Das Verteidigungsministerium teilte am Dienstag mit, dass seine Streitkräfte ukrainische Angriffe in der Nähe der Dörfer Makarivka, Rivnopil und Prechystivka abgewehrt hätten. Makarivka liegt weiter südlich entlang des Flusses von Neskuchne.
Moskau veröffentlichte außerdem Videoaufnahmen von angeblich in der Schlacht erbeuteten Leopard-Panzern und in den USA hergestellten Bradley-Kampffahrzeugen. Reuters konnte den Ort oder die Zeit der Aufnahmen nicht sofort überprüfen.
Militäranalysten gehen davon aus, dass es sich bei den bisherigen Kämpfen wahrscheinlich immer noch hauptsächlich um Angriffe der Ukrainer handelt, die den Großteil ihrer Streitkräfte noch nicht entfesselt haben, während die wichtigsten Verteidigungsanlagen Russlands immer noch weiter hinten liegen.
Raketenangriff
Am Dienstag wurden bei einem russischen Raketenangriff mindestens elf Menschen in einem Wohnhaus und Lagerhäusern in Krywyj Rih, dem Geburtsort von Präsident Wolodymyr Selenskyj, getötet.
Anwohner schluchzten vor dem ausgebrannten Wohnblock und nach dem Angriff am frühen Morgen stieg Rauch auf. Beamte sagten, mindestens vier Menschen seien dort und weitere sieben in den Lagerhäusern getötet worden. 28 wurden verletzt.
Überlebende beschrieben zwei Explosionen. Olha Chernousova sagte, sie sei von einer heftigen Druckwelle aus ihrem Bett geschleudert worden.

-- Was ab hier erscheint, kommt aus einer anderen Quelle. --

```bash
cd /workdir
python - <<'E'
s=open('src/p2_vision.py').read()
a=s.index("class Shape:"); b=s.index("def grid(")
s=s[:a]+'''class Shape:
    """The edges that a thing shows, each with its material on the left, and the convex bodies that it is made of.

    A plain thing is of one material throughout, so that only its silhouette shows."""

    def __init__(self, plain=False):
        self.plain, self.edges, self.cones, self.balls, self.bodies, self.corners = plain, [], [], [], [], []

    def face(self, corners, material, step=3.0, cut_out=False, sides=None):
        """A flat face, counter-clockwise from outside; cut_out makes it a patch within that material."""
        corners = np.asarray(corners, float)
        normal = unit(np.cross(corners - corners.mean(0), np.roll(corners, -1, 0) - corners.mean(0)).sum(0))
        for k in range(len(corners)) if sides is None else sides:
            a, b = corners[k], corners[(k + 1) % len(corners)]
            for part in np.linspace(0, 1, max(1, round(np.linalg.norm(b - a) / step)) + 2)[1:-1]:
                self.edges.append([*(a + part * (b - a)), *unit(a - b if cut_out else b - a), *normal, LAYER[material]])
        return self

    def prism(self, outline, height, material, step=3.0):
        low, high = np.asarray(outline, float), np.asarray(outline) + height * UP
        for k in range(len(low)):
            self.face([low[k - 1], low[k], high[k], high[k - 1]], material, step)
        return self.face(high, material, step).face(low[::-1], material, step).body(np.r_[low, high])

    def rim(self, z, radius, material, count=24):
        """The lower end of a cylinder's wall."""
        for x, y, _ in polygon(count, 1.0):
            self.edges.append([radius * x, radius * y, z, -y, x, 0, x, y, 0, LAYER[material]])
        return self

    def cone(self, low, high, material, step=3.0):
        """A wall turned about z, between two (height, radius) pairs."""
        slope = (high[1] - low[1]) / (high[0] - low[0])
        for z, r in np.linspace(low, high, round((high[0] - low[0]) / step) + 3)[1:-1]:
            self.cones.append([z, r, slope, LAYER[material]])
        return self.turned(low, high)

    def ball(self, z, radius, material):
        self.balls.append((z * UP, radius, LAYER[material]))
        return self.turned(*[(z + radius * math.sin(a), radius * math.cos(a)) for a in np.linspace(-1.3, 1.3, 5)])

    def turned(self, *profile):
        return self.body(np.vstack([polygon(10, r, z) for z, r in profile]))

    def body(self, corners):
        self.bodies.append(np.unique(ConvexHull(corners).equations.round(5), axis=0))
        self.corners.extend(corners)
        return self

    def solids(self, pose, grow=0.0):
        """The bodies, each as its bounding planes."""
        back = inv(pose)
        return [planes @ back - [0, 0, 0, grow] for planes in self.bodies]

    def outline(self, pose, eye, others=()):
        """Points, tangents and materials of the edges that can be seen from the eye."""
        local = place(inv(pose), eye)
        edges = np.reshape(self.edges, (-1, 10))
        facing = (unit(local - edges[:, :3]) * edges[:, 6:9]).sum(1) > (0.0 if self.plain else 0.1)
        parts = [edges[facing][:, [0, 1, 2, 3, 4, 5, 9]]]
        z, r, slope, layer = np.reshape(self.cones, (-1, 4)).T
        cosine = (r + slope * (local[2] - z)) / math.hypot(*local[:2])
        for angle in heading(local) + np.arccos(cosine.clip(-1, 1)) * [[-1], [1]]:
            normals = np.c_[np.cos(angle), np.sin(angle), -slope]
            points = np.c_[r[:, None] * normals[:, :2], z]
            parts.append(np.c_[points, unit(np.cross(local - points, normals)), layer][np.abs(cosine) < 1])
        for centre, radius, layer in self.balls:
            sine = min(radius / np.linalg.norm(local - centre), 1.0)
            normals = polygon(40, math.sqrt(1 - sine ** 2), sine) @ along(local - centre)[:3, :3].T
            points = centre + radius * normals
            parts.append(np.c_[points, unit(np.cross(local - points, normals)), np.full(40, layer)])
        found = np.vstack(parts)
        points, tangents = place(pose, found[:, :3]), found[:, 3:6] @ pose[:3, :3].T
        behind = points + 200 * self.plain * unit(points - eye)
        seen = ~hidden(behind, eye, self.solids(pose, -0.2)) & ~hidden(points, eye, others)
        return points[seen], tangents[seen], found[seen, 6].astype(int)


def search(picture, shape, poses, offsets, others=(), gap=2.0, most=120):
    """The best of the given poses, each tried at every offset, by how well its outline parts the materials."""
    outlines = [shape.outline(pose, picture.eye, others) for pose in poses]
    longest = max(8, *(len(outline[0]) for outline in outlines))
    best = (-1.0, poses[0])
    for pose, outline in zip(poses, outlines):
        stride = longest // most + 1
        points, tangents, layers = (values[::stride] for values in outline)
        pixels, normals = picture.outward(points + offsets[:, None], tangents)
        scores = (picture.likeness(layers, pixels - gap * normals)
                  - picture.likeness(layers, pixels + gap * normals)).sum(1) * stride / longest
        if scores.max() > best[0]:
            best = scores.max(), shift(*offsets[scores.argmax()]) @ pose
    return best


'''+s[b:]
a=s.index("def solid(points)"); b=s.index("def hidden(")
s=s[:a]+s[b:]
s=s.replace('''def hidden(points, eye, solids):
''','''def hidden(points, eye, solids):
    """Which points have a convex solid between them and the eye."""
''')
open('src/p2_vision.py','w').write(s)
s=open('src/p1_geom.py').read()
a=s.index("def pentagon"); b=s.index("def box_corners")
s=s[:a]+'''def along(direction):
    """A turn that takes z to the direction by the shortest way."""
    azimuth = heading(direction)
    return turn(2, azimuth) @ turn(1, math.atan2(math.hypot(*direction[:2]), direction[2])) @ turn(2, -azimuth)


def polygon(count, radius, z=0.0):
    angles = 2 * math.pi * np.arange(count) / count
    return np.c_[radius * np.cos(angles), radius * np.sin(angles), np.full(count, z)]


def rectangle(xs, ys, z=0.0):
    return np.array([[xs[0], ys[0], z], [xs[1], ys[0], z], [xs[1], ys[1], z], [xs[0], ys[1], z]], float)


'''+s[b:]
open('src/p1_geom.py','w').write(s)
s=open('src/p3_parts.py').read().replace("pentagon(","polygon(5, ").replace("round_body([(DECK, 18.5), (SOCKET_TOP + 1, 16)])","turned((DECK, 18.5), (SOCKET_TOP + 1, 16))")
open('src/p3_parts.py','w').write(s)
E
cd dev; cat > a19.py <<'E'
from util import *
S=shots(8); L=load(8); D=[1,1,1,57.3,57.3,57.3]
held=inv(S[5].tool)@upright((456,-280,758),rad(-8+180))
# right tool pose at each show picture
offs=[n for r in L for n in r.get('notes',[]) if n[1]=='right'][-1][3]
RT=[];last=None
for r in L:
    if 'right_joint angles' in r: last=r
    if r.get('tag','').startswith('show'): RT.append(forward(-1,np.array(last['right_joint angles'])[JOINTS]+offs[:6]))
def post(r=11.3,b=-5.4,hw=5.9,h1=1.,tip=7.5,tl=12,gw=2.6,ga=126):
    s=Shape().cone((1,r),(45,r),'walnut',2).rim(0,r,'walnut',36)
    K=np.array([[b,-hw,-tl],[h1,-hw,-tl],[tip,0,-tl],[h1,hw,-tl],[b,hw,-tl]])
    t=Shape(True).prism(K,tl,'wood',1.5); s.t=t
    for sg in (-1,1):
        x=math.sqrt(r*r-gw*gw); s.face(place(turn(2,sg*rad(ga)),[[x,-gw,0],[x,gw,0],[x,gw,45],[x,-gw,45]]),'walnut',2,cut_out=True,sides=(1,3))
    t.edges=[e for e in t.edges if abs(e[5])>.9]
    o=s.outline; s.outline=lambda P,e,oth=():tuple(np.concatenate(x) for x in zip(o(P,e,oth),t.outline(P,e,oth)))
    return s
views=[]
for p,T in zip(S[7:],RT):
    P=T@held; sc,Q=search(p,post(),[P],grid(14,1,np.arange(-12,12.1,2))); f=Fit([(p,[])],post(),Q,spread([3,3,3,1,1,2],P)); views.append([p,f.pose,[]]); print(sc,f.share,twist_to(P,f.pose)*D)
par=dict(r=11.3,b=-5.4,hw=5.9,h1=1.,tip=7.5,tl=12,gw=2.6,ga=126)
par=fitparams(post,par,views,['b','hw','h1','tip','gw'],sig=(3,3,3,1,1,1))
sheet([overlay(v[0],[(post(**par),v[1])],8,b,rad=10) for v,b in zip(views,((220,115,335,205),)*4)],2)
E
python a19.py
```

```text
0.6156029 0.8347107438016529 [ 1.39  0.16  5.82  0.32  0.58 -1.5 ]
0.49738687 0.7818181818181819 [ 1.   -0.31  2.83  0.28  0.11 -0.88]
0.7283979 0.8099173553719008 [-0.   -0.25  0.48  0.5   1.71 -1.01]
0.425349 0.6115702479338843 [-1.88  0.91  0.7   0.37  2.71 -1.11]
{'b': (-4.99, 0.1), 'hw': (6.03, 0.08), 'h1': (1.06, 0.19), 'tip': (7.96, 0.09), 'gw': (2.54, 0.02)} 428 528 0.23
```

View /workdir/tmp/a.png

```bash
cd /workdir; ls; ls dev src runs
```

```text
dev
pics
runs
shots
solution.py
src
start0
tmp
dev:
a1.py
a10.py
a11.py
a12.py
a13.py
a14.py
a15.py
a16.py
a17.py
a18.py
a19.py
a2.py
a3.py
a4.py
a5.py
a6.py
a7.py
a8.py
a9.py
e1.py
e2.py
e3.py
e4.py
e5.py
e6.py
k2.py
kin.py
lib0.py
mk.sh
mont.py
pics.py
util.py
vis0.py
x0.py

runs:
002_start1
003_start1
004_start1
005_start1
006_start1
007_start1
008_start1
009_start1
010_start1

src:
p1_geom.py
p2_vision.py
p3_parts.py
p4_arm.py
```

Sie flüchtete auf ihren Balkon, um auf Retter zu warten. „Ich dachte, ich müsste auf einen Baum springen.“
Moskau bestreitet absichtliche Angriffe auf Zivilisten, hat jedoch wiederholt Wohnhäuser mit Langstreckenraketen beschossen, oft an vermeintlichen Wendepunkten im Krieg. Es tötete vor sechs Wochen zu Beginn einer verstärkten Kampagne von Drohnen- und Raketenangriffen im Vorfeld der ukrainischen Gegenoffensive 25 Menschen in einem Wohnblock in der Innenstadt von Uman.